School of Biomedical Engineering and Sciences, Virginia Tech-Wake Forest University, Blacksburg, VA 24061, USA.
Biomaterials. 2011 Nov;32(31):7905-12. doi: 10.1016/j.biomaterials.2011.07.001. Epub 2011 Jul 22.
Cells cultured within a three-dimensional (3D) in vitro environment have the ability to acquire phenotypes and respond to stimuli analogous to in vivo biological systems. This approach has been utilized in tissue engineering and can also be applied to the development of a physiologically relevant in vitro tumor model. In this study, collagen I hydrogels cultured with MDA-MB-231 human breast cancer cells were bioengineered as a platform for in vitro solid tumor development. The cell-cell and cell-matrix interactions present during in vivo tissue progression were encouraged within the 3D hydrogel architecture, and the biocompatibility of collagen I supported unconfined cellular proliferation.
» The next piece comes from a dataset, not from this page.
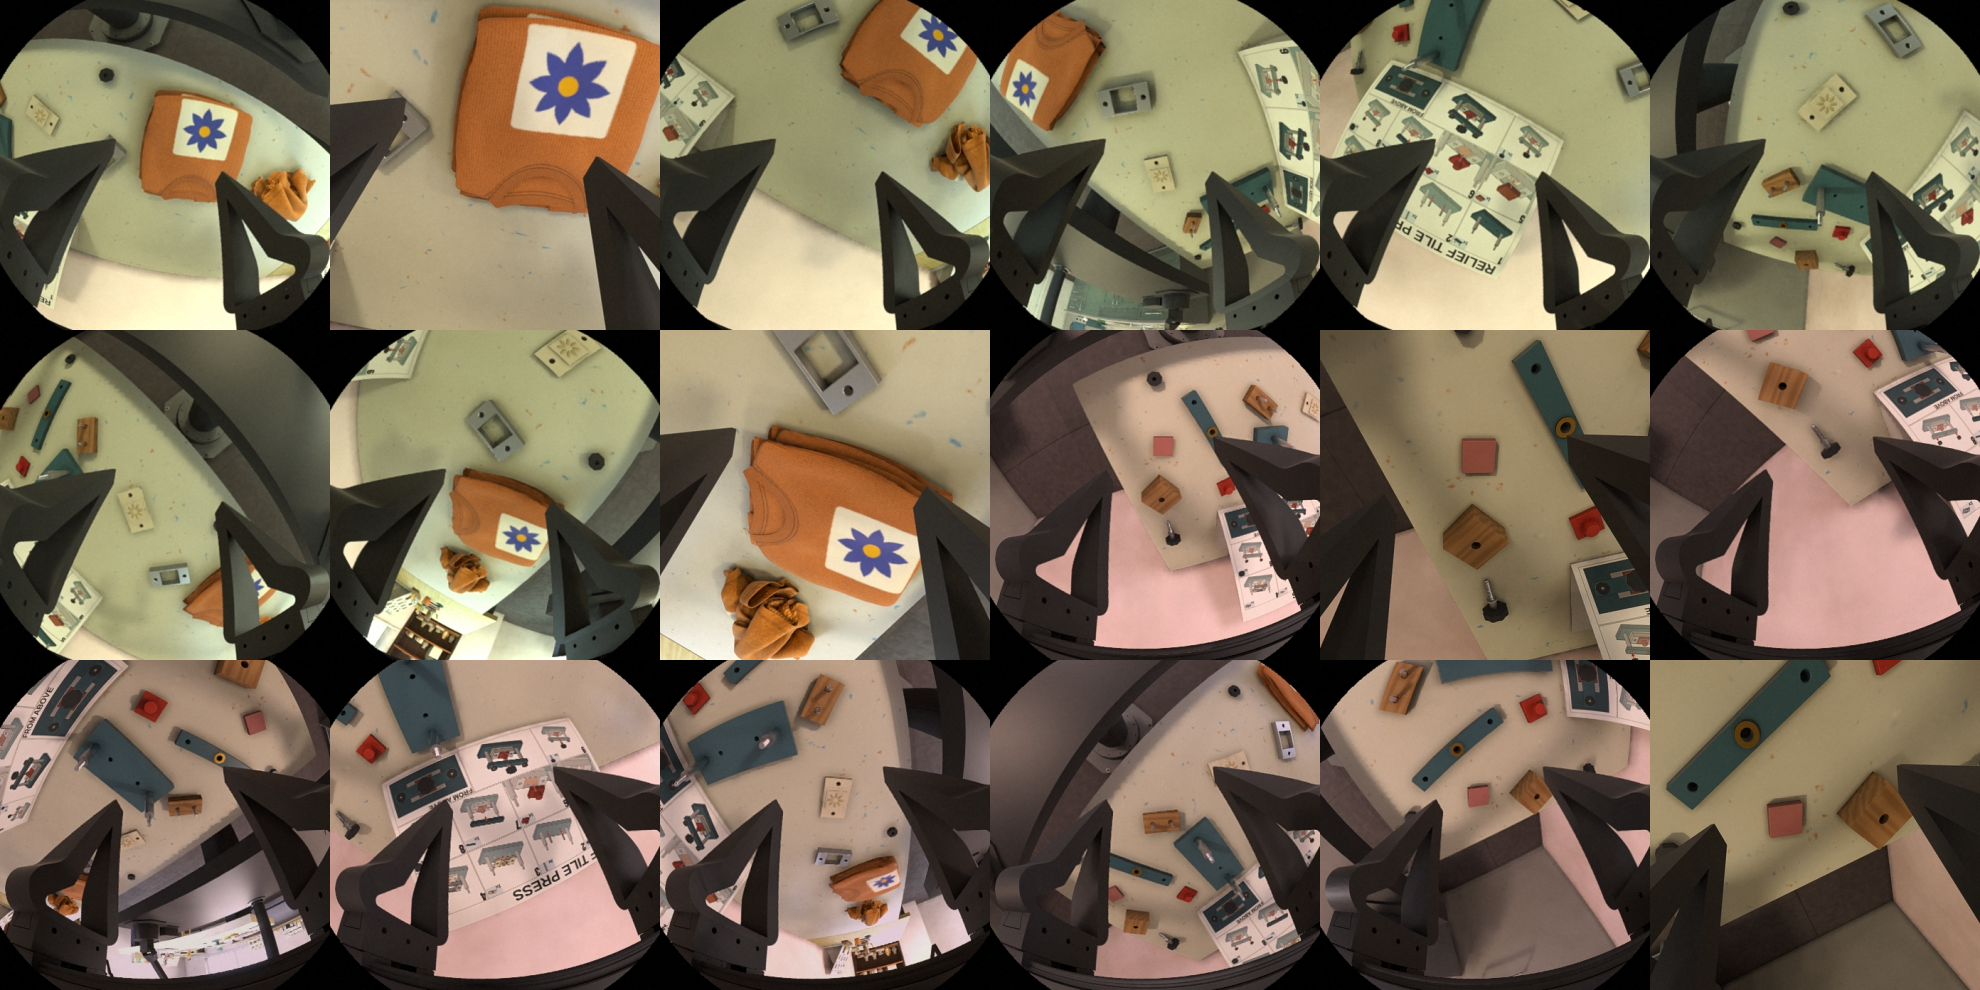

The development of necrosis beyond a depth of ~150-200 μm and the expression of hypoxia-inducible factor (HIF)-1α were demonstrated in the in vitro bioengineered tumors. Oxygen and nutrient diffusion limitations through the collagen I matrix as well as competition for available nutrients resulted in growing levels of intra-cellular hypoxia, quantified by a statistically significant (p < 0.01) upregulation of HIF-1α gene expression. The bioengineered tumors also demonstrated promising angiogenic potential with a statistically significant (p < 0.001) upregulation of vascular endothelial growth factor (VEGF)-A gene expression. In addition, comparable gene expression analysis demonstrated a statistically significant increase of HIF-1α (p < 0.05) and VEGF-A (p < 0.001) by MDA-MB-231 cells cultured in the 3D collagen I hydrogels compared to cells cultured in a monolayer on two-dimensional tissue culture polystyrene. The results presented in this study demonstrate the capacity of collagen I hydrogels to facilitate the development of 3D in vitro bioengineered tumors that are representative of the pre-vascularized stages of in vivo solid tumor progression.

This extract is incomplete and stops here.